To evaluate the potential role of Celf2 in the hematopoietic malignant transformation, we generated hematopoietic specific Celf2-deficient mice (Vav1-Cre;Celf2fl/fl) and found that Celf2-deficient hematopoietic stem cells (HSCs) over-expanded upon transplantation indicating a role of Celf2 in HSC proliferation. Consequently, the percentage of Celf2-KO HSC-derived myeloid cells was significantly increased in peripheral blood and bone marrow of recipient mice when compared with that of control mice. Celf2-KO Lin- cells were then infected by MA9-containing retrovirus and transplanted into lethally irradiated mice to generate Celf2-KO+MA9 mice. All Celf2-KO+MA9 mice succumbed to AML in 35 days, and their survival time is shorter than that of Celf2-WT+MA9 mice. The Celf2-KO+MA9 mice showed more aggressive phenotypes of AML than Celf2-WT+MA9 mice, including higher counts of WBCs, neutrophils and lymphocytes in peripheral blood, as well as higher extramedullar infiltration in spleen, liver and lung. To quantify the functional LSCs in Celf2-KO+MA9 mice and control MA9 mice, extreme limiting dilution transplantation assay was performed. The penetrance rate of leukemia in mice that received 1x103 Celf2-KO+MA9 cells was significantly higher than that of control mice (100% versus 50%). The frequency of functional LSCs was significantly increased in Celf2-KO+MA9 mice as compared to that of the control, supporting a role of loss of Celf2 in promoting leukemia blast self-renewal.

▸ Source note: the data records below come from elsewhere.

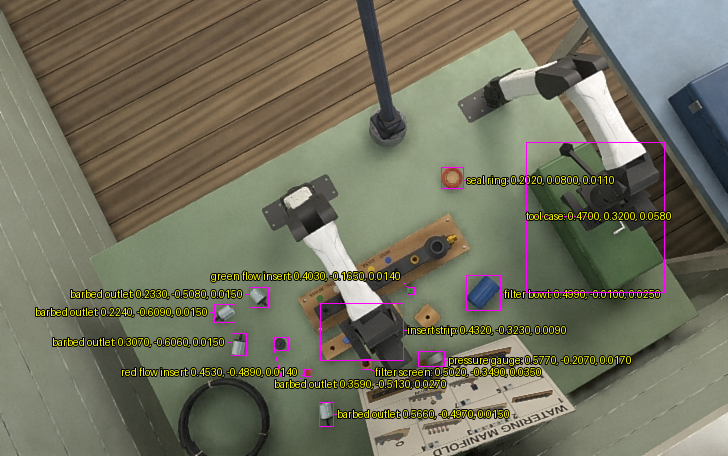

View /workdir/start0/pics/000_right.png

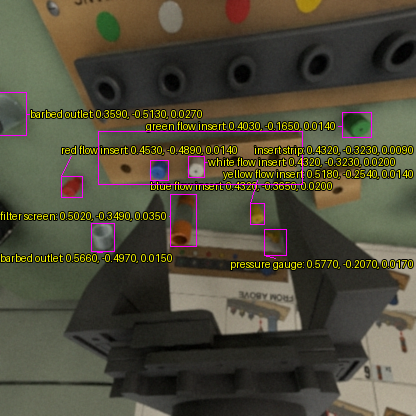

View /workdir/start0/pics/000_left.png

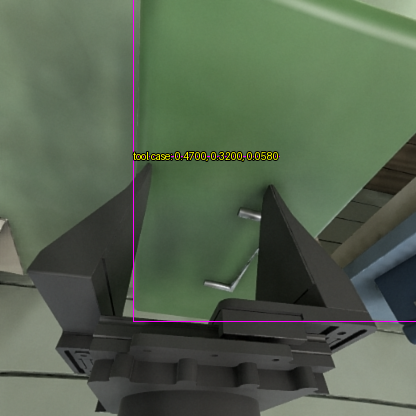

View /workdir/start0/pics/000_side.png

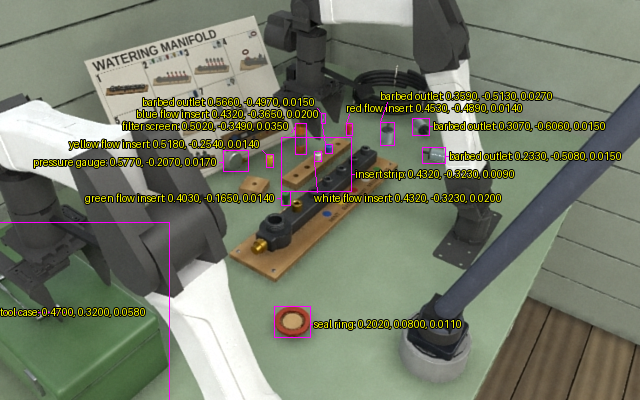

To investigate the underlying molecular mechanisms of Celf2 deletion in accelerating MA9 AML progression, we performed RNAseq to analyze the transcriptome programing changes associated with Celf2 in isogenic Celf2-WT+MA9 or Celf2-KO+MA9 AML cells. Consistent with severe extramedullar infiltration of leukemia cells in Celf2-KO+MA9 mice, gene set enrichment analysis showed up-regulated leukocyte activation and migration in Celf2-KO+MA9 leukemia cells. We next analyzed the downstream signaling pathways targeted by Celf2, and found that the phosphorylation of S6 was increased in Celf2-KO+MA9 cells, suggesting that Celf2 deletion might promote leukemia progression by activating mTORC1 signaling pathway. To confirm this, we treated Celf2-KO+MA9 mice with MA9 inhibitor (EPZ5676) and mTORC1 inhibitor (Rapamycin), and found a collaborative response to the treatment with a significant attenuation in leukemia burden in vivo.
In conclusion, we found that CELF2 low expression is associated with AML patients with MA9 mutation. Celf2 deletion in mice induced myeloid-biased differentiation of HSCs. Notably, Celf2 deficiency promoted MA9-induced AML progression by activating mTORC1 signaling pathway independent of MA9 signaling pathway. Combinational therapy with MA9 inhibitors and mTORC1 inhibitors could significantly decrease the Celf2-KO+MA9 leukemia progression in vivo, indicating that combinational usage the drugs may have synergistic benefit for MA9 AML patients with low CELF2 expression.
Disclosures: No relevant conflicts of interest to declare.